Complex Interplay of Diabetes, Pancreatitis, and Cancer
Another important issue that came up during the course of the meeting, "which was discussed at length," explained Dr. Whitcomb, was how "extremely difficult these studies are, because diabetes is a risk factor for pancreatitis, both acute and chronic; acute and chronic pancreatitis can cause diabetes; plus chronic pancreatitis can cause cancer; and cancer causes pancreatitis. And the development of diabetes in itself can be an early indicator of cancer!
"So the potential for someone getting diabetes because they have cancer and being treated with an agent and then the agent being blamed for causing cancer is a legitimate concern," he said.
"[When] the different types of experts — the pancreatologists, the pathologists, the diabetologists, the oncologists, and the epidemiologists — presented the challenges…[it] really taught all of us that we need to take a much broader and careful perspective in moving forward," Dr. Whitcomb noted.
Dr. Buse said the labels for these GLP-1 based agents, which note pancreatitis as a possible side effect, "suggest that, in general, you wouldn't use them in people with a prior history of pancreatitis. And in people who develop pancreatitis on the drug, you certainly discontinue it. It's not an absolute contraindication, but it does seem prudent."

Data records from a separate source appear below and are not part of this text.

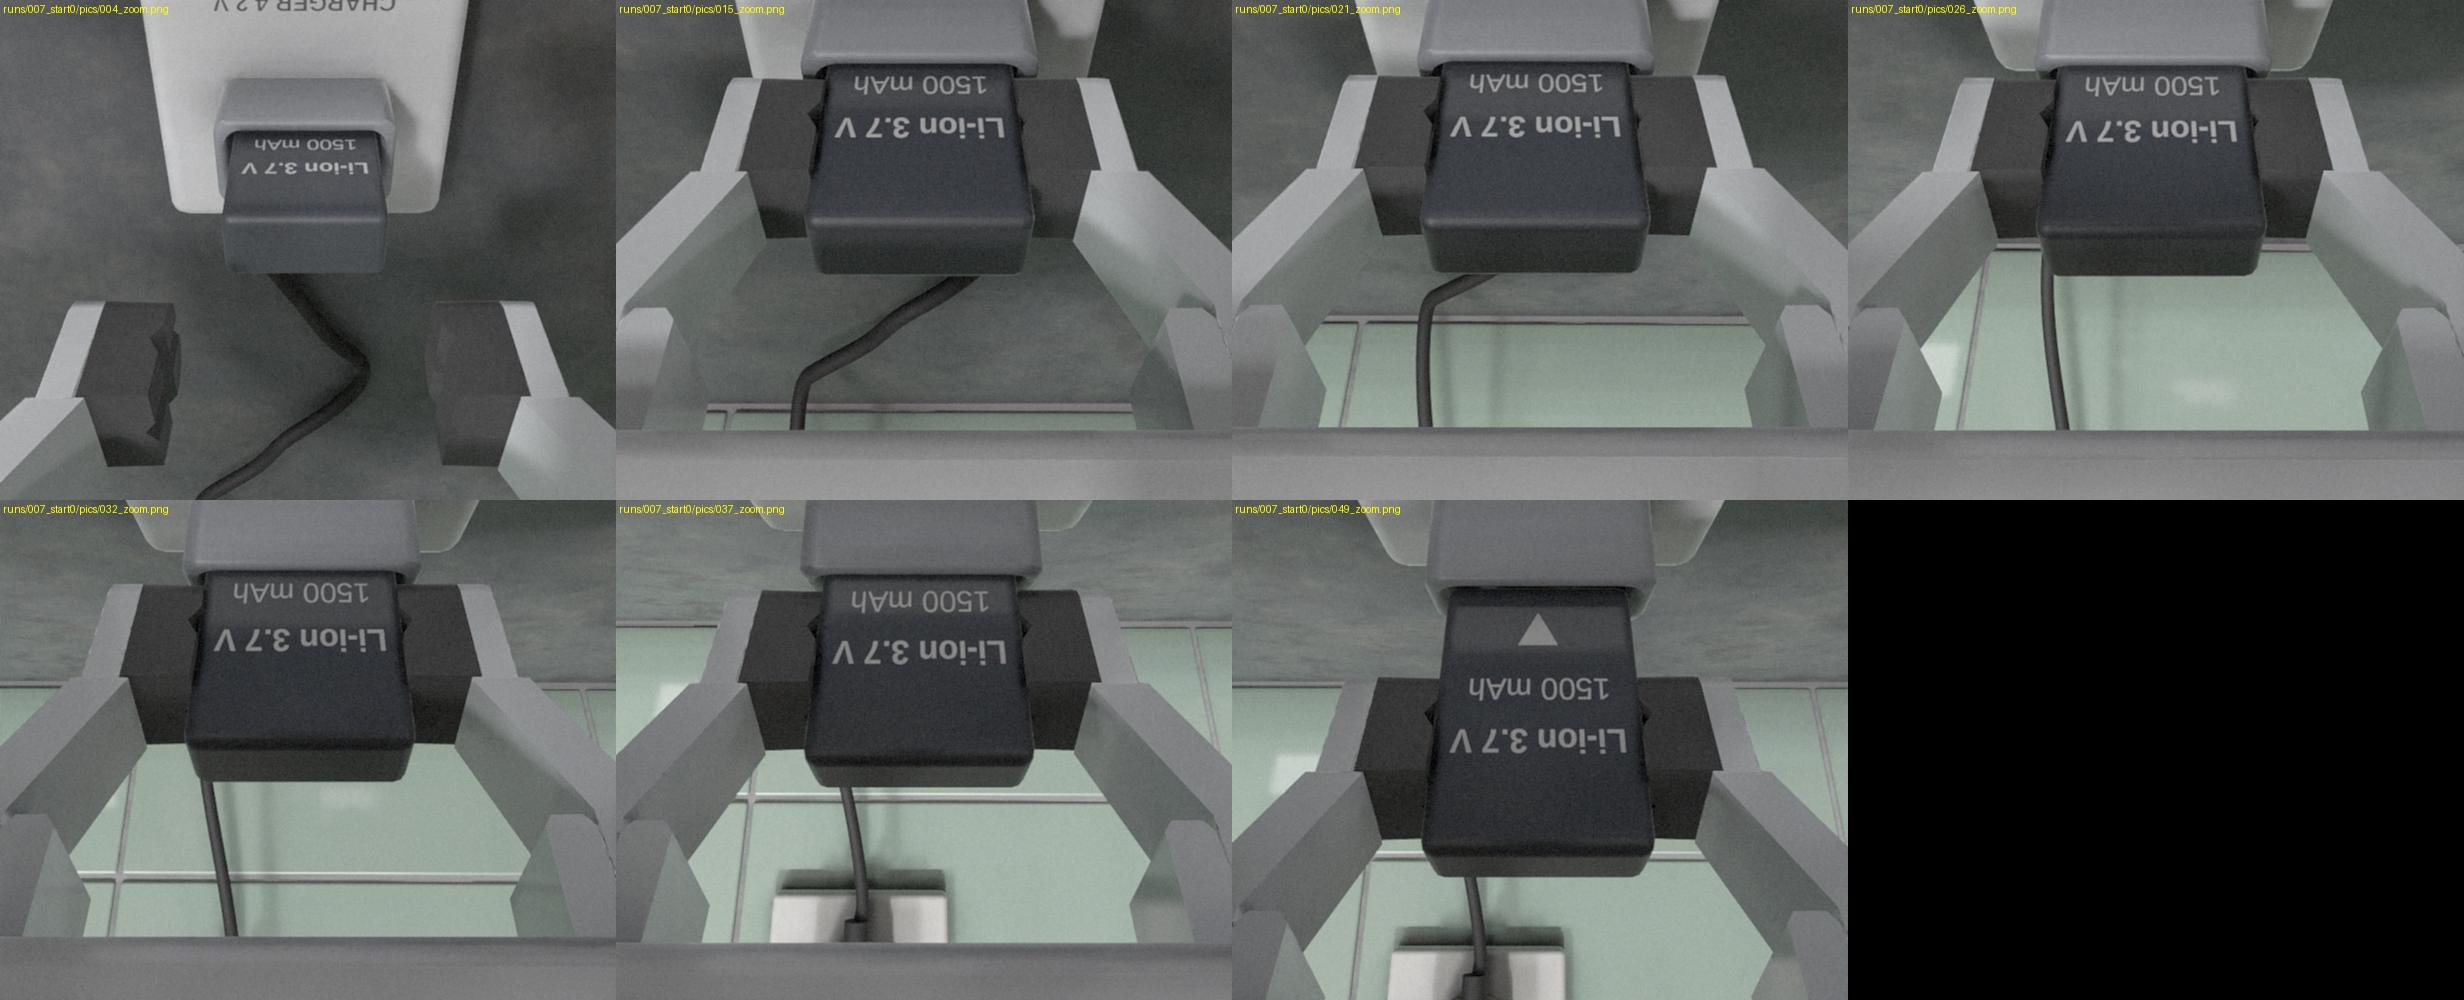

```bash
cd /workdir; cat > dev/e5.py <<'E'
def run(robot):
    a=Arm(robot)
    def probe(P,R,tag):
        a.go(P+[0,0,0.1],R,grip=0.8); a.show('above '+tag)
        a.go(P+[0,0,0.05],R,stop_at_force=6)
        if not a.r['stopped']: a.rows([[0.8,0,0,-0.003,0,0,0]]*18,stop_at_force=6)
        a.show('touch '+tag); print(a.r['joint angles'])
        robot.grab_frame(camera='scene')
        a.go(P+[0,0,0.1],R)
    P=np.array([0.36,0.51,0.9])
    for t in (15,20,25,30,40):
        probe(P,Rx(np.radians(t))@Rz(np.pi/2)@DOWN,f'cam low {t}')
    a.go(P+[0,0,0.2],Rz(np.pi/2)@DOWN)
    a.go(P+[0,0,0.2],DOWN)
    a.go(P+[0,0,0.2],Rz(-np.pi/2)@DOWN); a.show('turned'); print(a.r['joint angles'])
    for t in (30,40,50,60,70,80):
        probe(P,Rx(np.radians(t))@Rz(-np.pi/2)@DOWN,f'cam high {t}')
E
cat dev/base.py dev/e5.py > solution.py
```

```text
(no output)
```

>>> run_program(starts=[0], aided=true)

However, he noted that, in the company presentations, there were examples of patients "who developed pancreatitis on the drug and stayed on the drug and the pancreatitis resolved. Or patients who had prior pancreatitis who were on the drug and didn't have any issues."
One of the big problems that was pointed out, Dr. Buse added, was that, until very recently, pancreatitis cases hadn't been adjudicated.
Pancreatitis "is not like a cavity in your tooth. It's not always clear, there's a fair amount of judgment around it," he noted. "There's a lot of uncertainty. In the large studies that are now being done, all the cases of pancreatitis are being adjudicated in a blinded fashion, and so we will have much more precision around the data in the future."
Asked if he would use GLP-1–based agents, Dr. Whitcomb said: "I'm not a diabetologist, but I'm a physician. If the drug were indicated for the disease the patient had and was beneficial, nothing I heard today would change my prescribing habits."
Dr. Buse reports being a consultant and investigator under contracts between his university and many of the companies marketing and developing GLP-1 agents, including Novo, Lilly, Sanofi, Merck, and Bristol-Myers Squibb. Dr. Whitcomb has consulted for Lilly on the issue of pancreatitis, but not pancreatic cancer.